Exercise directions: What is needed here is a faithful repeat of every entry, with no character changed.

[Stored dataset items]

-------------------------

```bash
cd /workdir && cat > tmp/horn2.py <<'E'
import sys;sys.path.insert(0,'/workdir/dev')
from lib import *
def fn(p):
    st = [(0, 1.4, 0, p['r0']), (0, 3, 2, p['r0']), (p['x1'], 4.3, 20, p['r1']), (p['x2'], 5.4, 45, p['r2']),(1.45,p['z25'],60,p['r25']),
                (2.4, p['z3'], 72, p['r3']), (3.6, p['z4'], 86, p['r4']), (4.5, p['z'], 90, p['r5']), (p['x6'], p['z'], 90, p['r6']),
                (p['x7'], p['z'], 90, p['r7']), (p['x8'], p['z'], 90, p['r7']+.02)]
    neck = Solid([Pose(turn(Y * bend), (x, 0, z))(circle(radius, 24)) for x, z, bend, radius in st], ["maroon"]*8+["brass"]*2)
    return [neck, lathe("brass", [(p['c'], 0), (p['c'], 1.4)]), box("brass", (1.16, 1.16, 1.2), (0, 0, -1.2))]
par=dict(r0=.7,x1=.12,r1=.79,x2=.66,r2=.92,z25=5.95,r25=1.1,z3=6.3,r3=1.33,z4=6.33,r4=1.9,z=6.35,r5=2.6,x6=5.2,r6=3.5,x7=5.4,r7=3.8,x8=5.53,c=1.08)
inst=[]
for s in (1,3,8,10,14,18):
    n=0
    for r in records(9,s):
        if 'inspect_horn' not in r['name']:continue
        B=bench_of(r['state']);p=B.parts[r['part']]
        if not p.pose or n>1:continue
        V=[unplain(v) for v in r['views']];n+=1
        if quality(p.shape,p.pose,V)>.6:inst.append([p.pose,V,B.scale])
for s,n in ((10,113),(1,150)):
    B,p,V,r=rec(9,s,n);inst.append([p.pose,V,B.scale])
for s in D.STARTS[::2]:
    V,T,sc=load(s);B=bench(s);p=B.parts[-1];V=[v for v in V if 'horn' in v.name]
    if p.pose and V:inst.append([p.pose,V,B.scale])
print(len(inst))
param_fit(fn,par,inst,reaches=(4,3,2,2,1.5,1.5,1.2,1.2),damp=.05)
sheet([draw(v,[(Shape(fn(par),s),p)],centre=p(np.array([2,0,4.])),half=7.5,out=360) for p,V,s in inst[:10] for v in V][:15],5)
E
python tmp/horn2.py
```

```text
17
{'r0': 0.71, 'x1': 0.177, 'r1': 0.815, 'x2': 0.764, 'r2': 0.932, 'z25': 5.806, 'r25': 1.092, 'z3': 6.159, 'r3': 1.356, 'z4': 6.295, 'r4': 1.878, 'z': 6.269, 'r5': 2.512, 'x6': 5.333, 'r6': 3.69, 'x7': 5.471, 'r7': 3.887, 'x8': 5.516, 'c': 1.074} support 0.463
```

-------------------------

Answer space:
```bash
cd /workdir && cat > tmp/horn2.py <<'E'
import sys;sys.path.insert(0,'/workdir/dev')
from lib import *
def fn(p):
    st = [(0, 1.4, 0, p['r0']), (0, 3, 2, p['r0']), (p['x1'], 4.3, 20, p['r1']), (p['x2'], 5.4, 45, p['r2']),(1.45,p['z25'],60,p['r25']),
                (2.4, p['z3'], 72, p['r3']), (3.6, p['z4'], 86, p['r4']), (4.5, p['z'], 90, p['r5']), (p['x6'], p['z'], 90, p['r6']),
                (p['x7'], p['z'], 90, p['r7']), (p['x8'], p['z'], 90, p['r7']+.02)]
    neck = Solid([Pose(turn(Y * bend), (x, 0, z))(circle(radius, 24)) for x, z, bend, radius in st], ["maroon"]*8+["brass"]*2)
    return [neck, lathe("brass", [(p['c'], 0), (p['c'], 1.4)]), box("brass", (1.16, 1.16, 1.2), (0, 0, -1.2))]
par=dict(r0=.7,x1=.12,r1=.79,x2=.66,r2=.92,z25=5.95,r25=1.1,z3=6.3,r3=1.33,z4=6.33,r4=1.9,z=6.35,r5=2.6,x6=5.2,r6=3.5,x7=5.4,r7=3.8,x8=5.53,c=1.08)
inst=[]
for s in (1,3,8,10,14,18):
    n=0
    for r in records(9,s):
        if 'inspect_horn' not in r['name']:continue
        B=bench_of(r['state']);p=B.parts[r['part']]
        if not p.pose or n>1:continue
        V=[unplain(v) for v in r['views']];n+=1
        if quality(p.shape,p.pose,V)>.6:inst.append([p.pose,V,B.scale])
for s,n in ((10,113),(1,150)):
    B,p,V,r=rec(9,s,n);inst.append([p.pose,V,B.scale])
for s in D.STARTS[::2]:
    V,T,sc=load(s);B=bench(s);p=B.parts[-1];V=[v for v in V if 'horn' in v.name]
    if p.pose and V:inst.append([p.pose,V,B.scale])
print(len(inst))
param_fit(fn,par,inst,reaches=(4,3,2,2,1.5,1.5,1.2,1.2),damp=.05)
sheet([draw(v,[(Shape(fn(par),s),p)],centre=p(np.array([2,0,4.])),half=7.5,out=360) for p,V,s in inst[:10] for v in V][:15],5)
E
python tmp/horn2.py
```

```text
17
{'r0': 0.71, 'x1': 0.177, 'r1': 0.815, 'x2': 0.764, 'r2': 0.932, 'z25': 5.806, 'r25': 1.092, 'z3': 6.159, 'r3': 1.356, 'z4': 6.295, 'r4': 1.878, 'z': 6.269, 'r5': 2.512, 'x6': 5.333, 'r6': 3.69, 'x7': 5.471, 'r7': 3.887, 'x8': 5.516, 'c': 1.074} support 0.463
```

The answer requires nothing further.